What is domestic violence?
Family is where children and youth should feel safe and loved. We expect family members to show respect for each other, like we expect it from all other people we meet. You have the right to express opinions and all other members have the same right, including your parents. When parents’ opinions are in disagreement, they still have the right to express them, of course, showing respect for others.
However, in some families it happens that one/both parents do not show respect for others. Instead of respect, the parent hurts, controls, intimidates, breaks things around the home or hits the other parent. Such behaviour is violent, and when it happens in the family, it is domestic violence.

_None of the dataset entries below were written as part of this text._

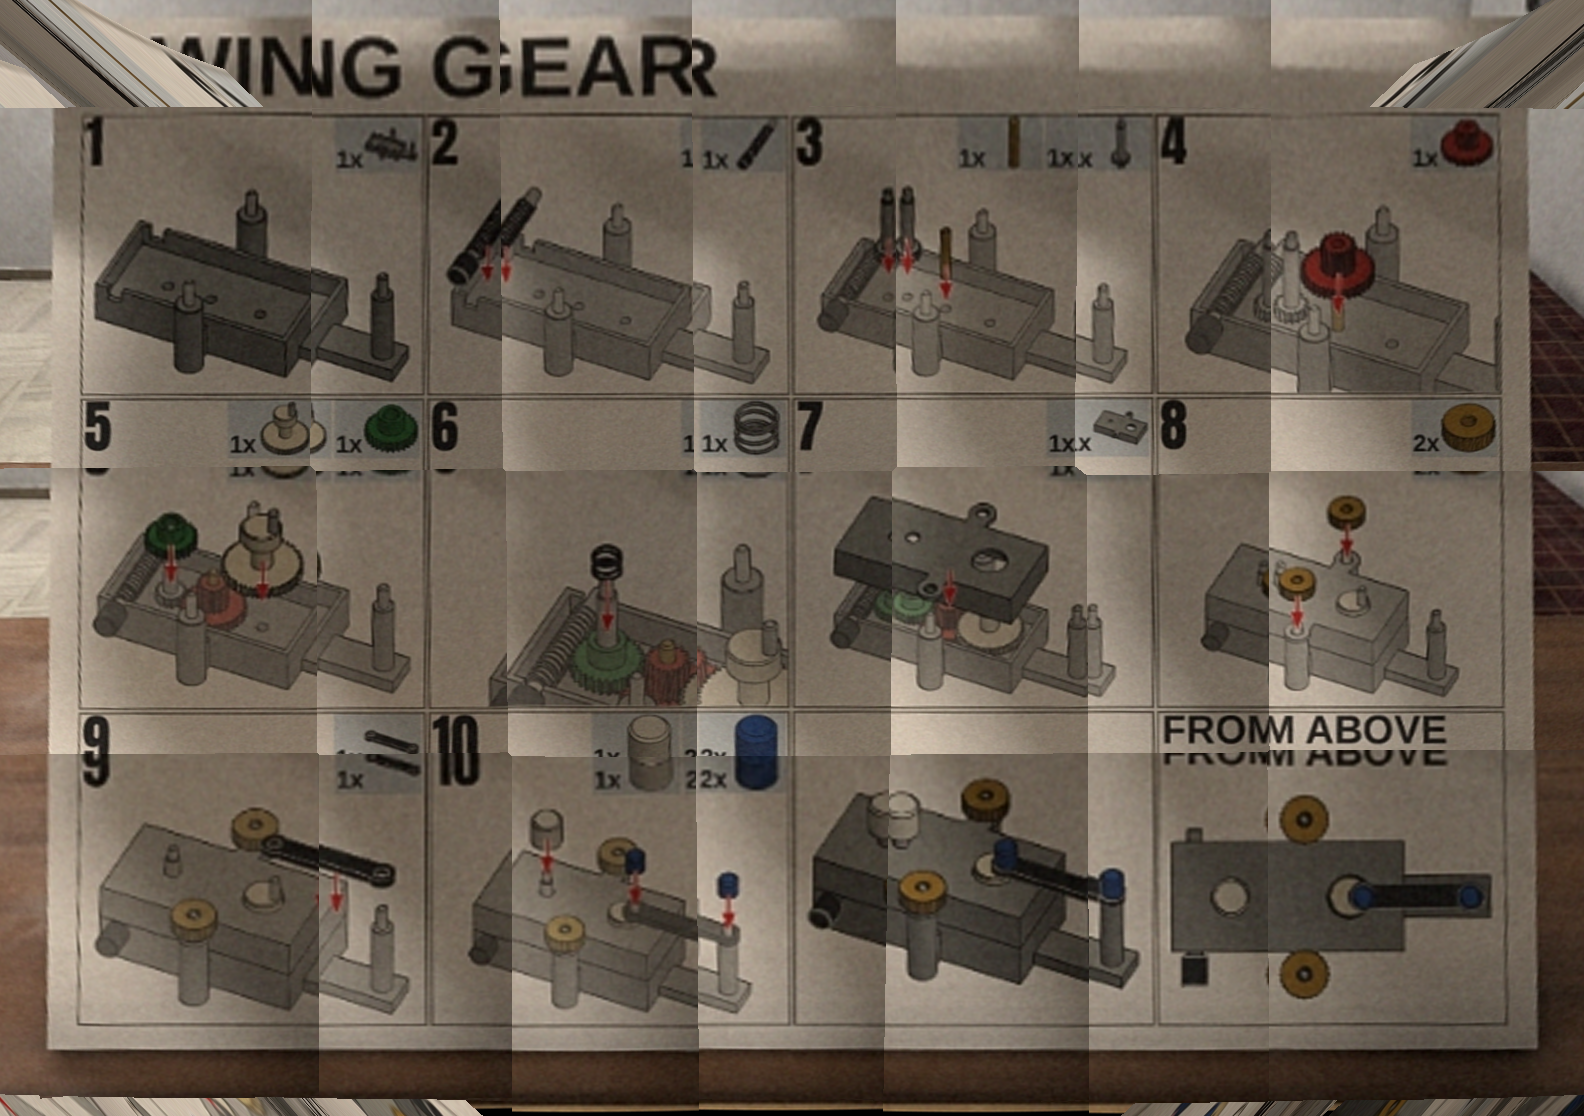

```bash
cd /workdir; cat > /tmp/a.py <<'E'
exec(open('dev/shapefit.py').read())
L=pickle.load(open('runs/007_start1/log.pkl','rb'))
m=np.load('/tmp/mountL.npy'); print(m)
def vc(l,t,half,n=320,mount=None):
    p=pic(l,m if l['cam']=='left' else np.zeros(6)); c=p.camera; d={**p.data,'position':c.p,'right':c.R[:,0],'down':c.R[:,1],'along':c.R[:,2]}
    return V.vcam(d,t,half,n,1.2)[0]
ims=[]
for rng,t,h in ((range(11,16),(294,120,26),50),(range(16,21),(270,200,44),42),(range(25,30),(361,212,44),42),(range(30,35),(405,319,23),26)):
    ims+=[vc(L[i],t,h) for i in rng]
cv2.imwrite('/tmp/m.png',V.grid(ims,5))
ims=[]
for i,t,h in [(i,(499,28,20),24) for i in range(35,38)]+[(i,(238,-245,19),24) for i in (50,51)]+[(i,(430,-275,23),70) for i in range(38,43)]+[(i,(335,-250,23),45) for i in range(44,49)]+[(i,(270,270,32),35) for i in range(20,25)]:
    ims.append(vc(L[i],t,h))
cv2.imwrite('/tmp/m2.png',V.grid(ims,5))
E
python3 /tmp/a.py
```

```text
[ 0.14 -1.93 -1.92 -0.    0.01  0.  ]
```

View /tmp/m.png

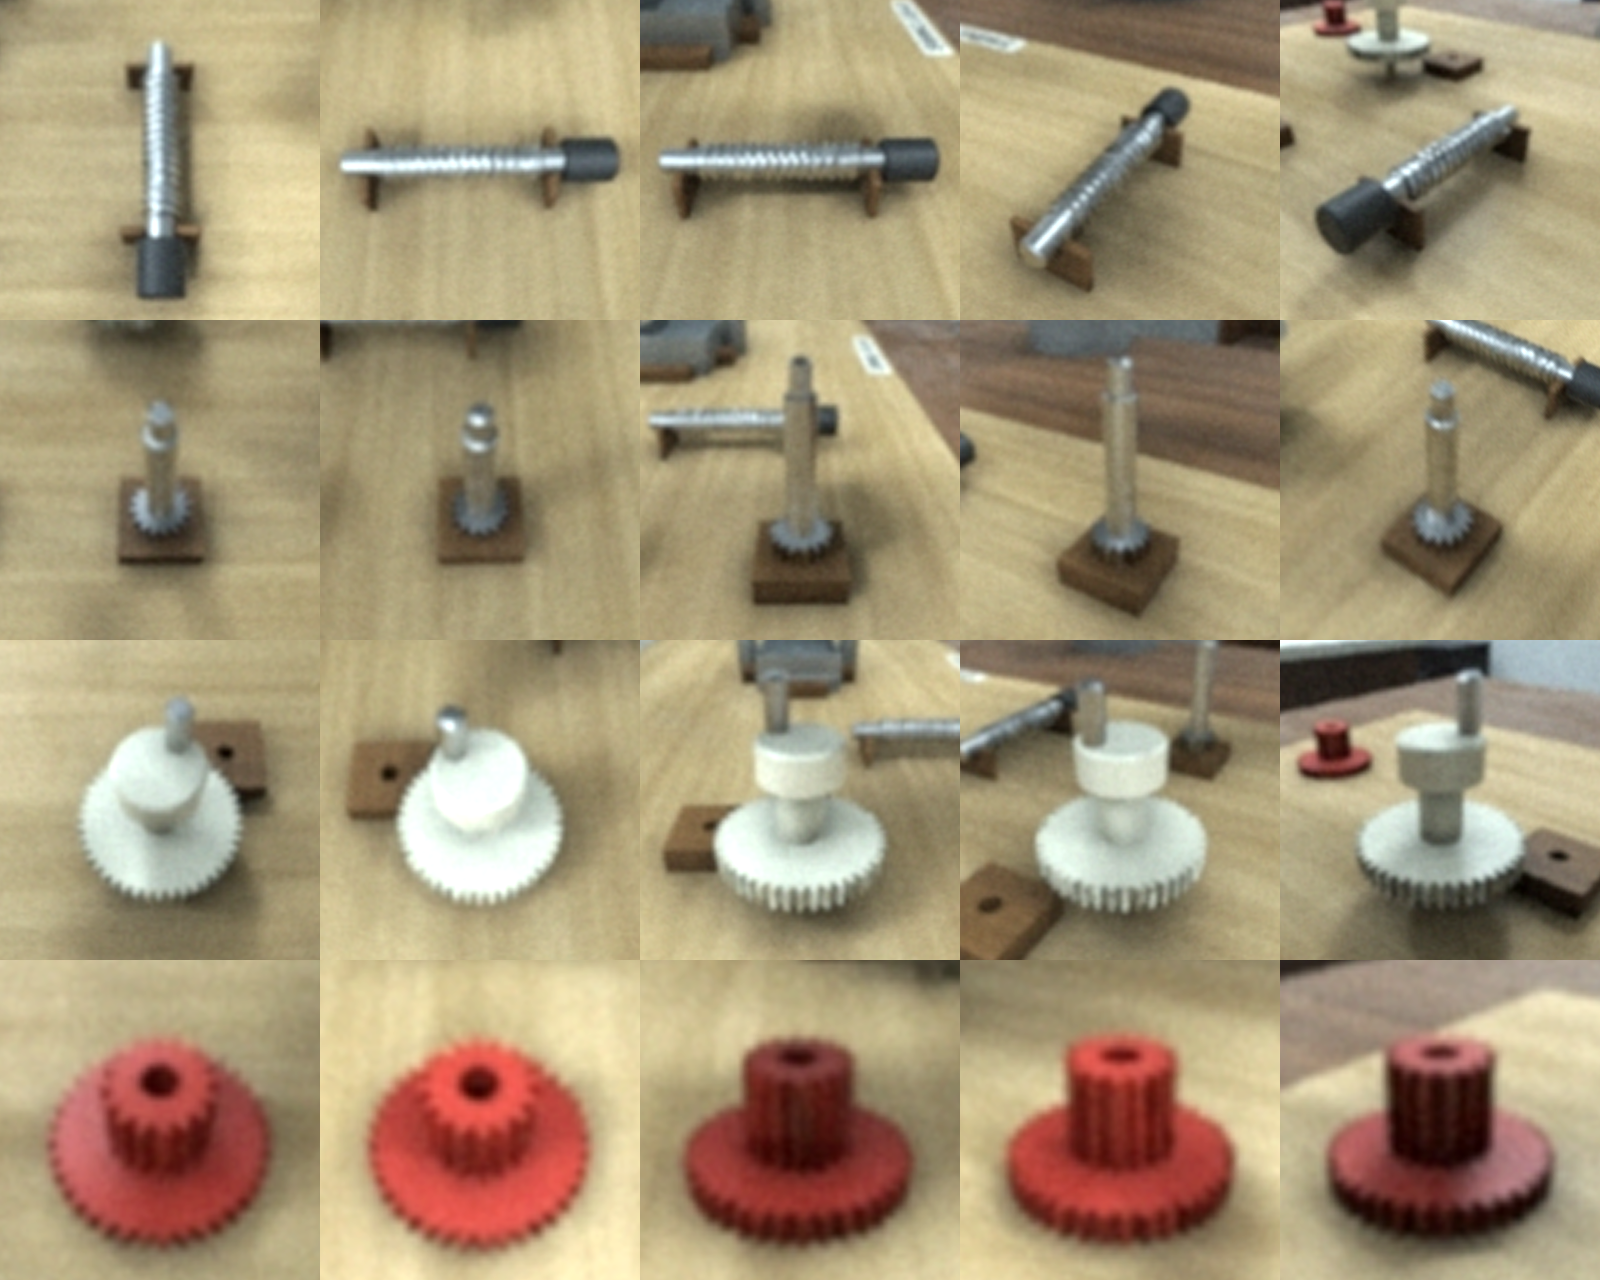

Forms of domestic violence
Many adults, and children, too, believe that violence is only when someone hits you, but other forms of violence also hurt. Domestic violence includes:
– verbal abuse, threats, intimidating, blackmailing,
– constant control of money,
– denying the other the right to work,
– interfering with contacts with other family members and
– sexual maltreatment.
If a child or a young person sees and hears violent behaviours in the family, notices injuries inflicted on the parent, or if s/he attempts to protect one of the parents, s/he experiences difficult and intimidating event hart to cope with on his/her own. Although sometimes the parent is not violent towards the child directly, life in the family where we can see violence among those we live with can be equally difficult as if we experience violence.
If you watch violence among parents, it is violence towards you, too!
If your friend lives with violent parent/s, it is the violence against him/her, too.
Some children who live in violent families openly speak about their feelings. So we can hear them saying that:
– they are nervous all the time
– they feel guilty
– they are sad
– they are angry
– they feel uneasy to tell someone
– they cannot sleep, learn
– they are unwilling to socialise with friends
– they often suffer from stomachache, headache
– they are scared
These are all expected reactions to difficult events which they experience and are not responsible for.
What can you do?
Every child has the right to grow at a safe and happy place. What you can do so that your or your friend’s home becomes a safe place:
– give a ring to the help-line for abused or neglected children or some other help-line, or a counselling center
– talk to an adult you trust, e.g. your teacher or a family member
– talk to your physician or a professional assistant at school…
We know it is not always easy to break the silence, but nobody in the family can get help if the violence is not stopped.